The RNase protection method confirmed the initial RT-PCR result that CYP4C7 mRNA was not detectable in the fat body. This technique showed no detectable expression in the head or abdominal fat body of 1-, 5-, or 9-day-old insects or the corpora cardiaca or brain of 5-day-old insects. There was also no detectable expression in the postvitellogenic ovary, the prothoracic gland from late final-instar larvae, or the tissue remnants of that gland in newly emerged females. Trace levels of expression were observed in the midgut of newly emerged, 4-day-old and 8-day-old mated females and in the gastric caeca from 4-day-old insects. Relative to the fresh weight of the tissues, the mRNA levels in the caeca and midgut were 0.20% and 0.10–0.26%, respectively, of the level in a single CA from 7-day-old females. Thus, expression of CYP4C7 was 500-fold higher in the CA than in the midgut or gastric caeca.

Heterologous Expression of the CYP4C7 Protein.

The cell lysate of E. coli cells transformed with the CYP4C7 expression vector contained cytochrome P450 as detected by the characteristic reduced CO/reduced difference spectrum with a peak at 448 nm. The expression construct encoded a 4-His tag that allowed purification of the enzyme on a nickel affinity column. The eluate from the affinity column contained a major protein band of 50–60 kDa after analysis on SDS/PAGE (not shown), with spectra of oxidized, reduced, and CO-bound reduced purified protein typical of P450 proteins (not shown). The level of cytochrome P450 expression was about 140 nmol/liter of culture.

Membrane-bound CYP4C7 gave type I binding spectrum with (2E,6E)-methyl farnesoate and with JH III (spectral binding constant Ks of 0.9 and 2.4 μM, respectively), whereas the affinity for lauric acid, which is not a substrate for CYP4C7 (see below) was lower (74 μM). The purified recombinant CYP4C7 was reconstituted with the purified recombinant housefly P450 redox partners NADPH cytochrome P450 reductase and cytochrome b5; this functional enzyme system was used to study the metabolism of potential substrates.

Metabolism of Farnesol by CYP4C7 and Identification of (10E)-12-Hydroxyfarnesol.
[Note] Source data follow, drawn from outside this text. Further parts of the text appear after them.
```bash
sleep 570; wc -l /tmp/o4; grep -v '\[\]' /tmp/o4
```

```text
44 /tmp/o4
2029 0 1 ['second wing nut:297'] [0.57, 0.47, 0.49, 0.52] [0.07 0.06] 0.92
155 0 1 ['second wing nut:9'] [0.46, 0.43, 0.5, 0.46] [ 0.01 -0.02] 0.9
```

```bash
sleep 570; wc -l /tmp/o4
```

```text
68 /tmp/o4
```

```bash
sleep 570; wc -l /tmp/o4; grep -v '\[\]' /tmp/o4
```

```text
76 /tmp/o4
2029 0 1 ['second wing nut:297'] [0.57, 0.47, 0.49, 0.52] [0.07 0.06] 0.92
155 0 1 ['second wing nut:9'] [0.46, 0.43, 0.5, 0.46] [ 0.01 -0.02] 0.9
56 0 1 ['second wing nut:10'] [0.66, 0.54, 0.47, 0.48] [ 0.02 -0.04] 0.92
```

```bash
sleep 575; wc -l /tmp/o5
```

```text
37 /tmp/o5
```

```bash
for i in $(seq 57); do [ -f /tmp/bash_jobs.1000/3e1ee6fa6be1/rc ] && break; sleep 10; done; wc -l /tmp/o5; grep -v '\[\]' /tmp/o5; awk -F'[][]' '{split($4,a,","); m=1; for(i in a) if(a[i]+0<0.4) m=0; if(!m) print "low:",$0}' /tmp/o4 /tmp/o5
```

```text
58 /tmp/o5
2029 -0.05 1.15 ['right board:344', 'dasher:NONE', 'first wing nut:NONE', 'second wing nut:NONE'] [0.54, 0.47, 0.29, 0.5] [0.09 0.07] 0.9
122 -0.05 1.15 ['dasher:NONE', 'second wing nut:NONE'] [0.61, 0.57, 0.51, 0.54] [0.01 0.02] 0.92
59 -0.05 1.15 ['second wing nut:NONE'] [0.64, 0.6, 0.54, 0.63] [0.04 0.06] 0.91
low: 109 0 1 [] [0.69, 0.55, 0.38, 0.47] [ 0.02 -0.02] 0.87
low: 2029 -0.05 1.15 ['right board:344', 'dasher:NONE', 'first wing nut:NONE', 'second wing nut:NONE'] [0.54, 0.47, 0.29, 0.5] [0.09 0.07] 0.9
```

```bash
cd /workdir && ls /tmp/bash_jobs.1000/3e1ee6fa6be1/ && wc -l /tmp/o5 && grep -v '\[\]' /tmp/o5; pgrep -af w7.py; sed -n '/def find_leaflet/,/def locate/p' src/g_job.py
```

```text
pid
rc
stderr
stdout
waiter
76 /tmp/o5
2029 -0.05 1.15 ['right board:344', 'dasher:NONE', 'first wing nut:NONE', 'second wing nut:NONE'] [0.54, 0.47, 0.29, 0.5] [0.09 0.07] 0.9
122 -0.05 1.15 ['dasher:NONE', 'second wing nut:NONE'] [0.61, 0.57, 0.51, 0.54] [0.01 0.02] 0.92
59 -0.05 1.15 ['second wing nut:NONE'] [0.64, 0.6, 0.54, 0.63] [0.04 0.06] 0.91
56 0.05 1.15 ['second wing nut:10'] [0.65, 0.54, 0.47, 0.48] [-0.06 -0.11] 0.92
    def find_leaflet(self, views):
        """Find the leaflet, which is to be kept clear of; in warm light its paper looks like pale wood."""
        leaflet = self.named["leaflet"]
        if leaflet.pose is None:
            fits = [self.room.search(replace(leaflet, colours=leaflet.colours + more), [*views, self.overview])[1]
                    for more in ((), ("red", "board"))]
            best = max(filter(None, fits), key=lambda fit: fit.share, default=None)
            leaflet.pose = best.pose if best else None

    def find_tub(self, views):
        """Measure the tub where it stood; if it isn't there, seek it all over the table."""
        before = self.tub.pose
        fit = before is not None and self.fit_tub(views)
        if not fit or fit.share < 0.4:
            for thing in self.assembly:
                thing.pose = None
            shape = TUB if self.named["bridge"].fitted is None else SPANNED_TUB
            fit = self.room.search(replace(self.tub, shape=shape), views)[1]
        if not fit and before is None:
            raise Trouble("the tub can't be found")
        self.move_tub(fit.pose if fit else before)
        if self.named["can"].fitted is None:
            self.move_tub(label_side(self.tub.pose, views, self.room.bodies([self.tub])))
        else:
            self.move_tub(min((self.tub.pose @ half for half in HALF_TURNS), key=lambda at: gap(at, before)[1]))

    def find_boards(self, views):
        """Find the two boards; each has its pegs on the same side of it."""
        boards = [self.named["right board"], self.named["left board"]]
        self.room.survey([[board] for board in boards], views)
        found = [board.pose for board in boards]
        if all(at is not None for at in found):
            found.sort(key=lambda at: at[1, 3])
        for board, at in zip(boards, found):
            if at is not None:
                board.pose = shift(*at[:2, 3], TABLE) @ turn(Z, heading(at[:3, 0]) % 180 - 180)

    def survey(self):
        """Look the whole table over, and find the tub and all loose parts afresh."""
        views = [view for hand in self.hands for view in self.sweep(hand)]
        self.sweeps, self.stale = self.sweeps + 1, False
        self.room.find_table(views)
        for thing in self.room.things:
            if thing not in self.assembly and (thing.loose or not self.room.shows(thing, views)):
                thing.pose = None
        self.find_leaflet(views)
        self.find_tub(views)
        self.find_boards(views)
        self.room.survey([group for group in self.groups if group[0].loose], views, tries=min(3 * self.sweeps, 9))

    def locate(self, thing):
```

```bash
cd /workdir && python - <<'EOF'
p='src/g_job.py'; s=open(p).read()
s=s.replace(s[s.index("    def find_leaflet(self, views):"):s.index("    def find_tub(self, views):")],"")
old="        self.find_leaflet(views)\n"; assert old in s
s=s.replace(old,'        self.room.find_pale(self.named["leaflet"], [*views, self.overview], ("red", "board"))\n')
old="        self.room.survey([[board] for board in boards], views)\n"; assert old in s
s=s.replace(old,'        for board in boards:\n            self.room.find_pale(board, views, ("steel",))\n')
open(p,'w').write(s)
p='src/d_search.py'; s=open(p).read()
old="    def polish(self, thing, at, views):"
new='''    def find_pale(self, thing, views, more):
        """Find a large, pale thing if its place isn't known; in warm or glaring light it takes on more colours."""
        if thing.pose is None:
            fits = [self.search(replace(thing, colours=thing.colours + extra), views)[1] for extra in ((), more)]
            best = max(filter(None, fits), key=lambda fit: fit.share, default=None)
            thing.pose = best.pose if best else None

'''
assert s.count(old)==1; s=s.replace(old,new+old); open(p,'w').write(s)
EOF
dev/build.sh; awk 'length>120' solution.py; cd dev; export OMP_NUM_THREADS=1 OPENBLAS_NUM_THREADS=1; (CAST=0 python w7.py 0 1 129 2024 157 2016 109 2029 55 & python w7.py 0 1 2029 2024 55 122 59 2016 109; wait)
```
(2E,6E)-Farnesol, a precursor of JH III, was metabolized to two more polar compounds. When analyzed by GC-MS, the principal metabolite had diminished abundance of the m/z 69 ion and increased abundance of the m/z 31 ion of farnesol. It was converted by treatment with BSTFA to a compound bearing two trimethylsilyl groups, suggesting the presence of an additional hydroxyl group. The observed 1H NMR spectrum of the principal metabolite was consistent with that of a hydroxylated farnesol. The appearance of three methyl singlets (1.61, 1.62, and 1.63 ppm) and a doublet (coupled to a hydroxyl proton) at 3.84 ppm suggested that hydroxylation had occurred on C12. Mass-spectral fragmentation patterns suggested that the hydroxymethyl substituent resided on C11 (farnesol numbering, see Fig. 3). The structure of this metabolite was unambiguously determined to be a single stereoisomer of 12-hydroxyfarnesol by a combination of heteronuclear multiple-quantum coherence and heteronuclear multiple-bond coherence experiments.

Figure 3.

Figure 3

Structure of the 12-hydroxyfarnesol produced from farnesol by CYP4C7.

Stereochemistry at the C2⩵C3 and C6⩵C7 double bonds was assumed to be E in the metabolite, in keeping with the stereochemistry of the starting material. Support for this assumption comes from the similarity of the NMR spectra of the metabolite to the spectra of E,E-farnesol. Because only one stereoisomer about the C10⩵C11 double bond was available, nuclear Overhauser effect experiments were not a reliable means for assigning this stereochemistry (31). However, Vogeli and von Philipsborn (32) were able to assign alkene stereochemistry on the basis of chemical shifts and vicinal C–H spin-coupling constants. In the model compound Z-2-methyl-2-buten-1-ol, the C1-carbon chemical shift is 60.5 ppm and the C2-methyl chemical shift is 21.3 ppm, whereas for E-2-methyl-2-buten-1-ol these values are 68.3 ppm and 13.3 ppm, respectively. For the 12-hydroxyfarnesol metabolite, the C12 chemical shift is 68.2 ppm and the C11-methyl chemical shift is 13.4 ppm, consistent with 10E stereochemistry. Further support for this assignment comes from vicinal C–H spin-coupling constants. For Z-2-methyl-2-buten-1-ol, the vicinal C–H spin-coupling constant 3JC1-H3 = 9.3 Hz, whereas for E-2-methyl-2-buten-1-ol 3JC1-H3 = 7.6 Hz. For the 12-hydroxyfarnesol metabolite the vicinal C–H spin-coupling constant 3JC2-H10 = 7.4 Hz. These data all concur to identify the principal farnesol metabolite of CYP4C7 as (10E)-12-hydroxyfarnesol.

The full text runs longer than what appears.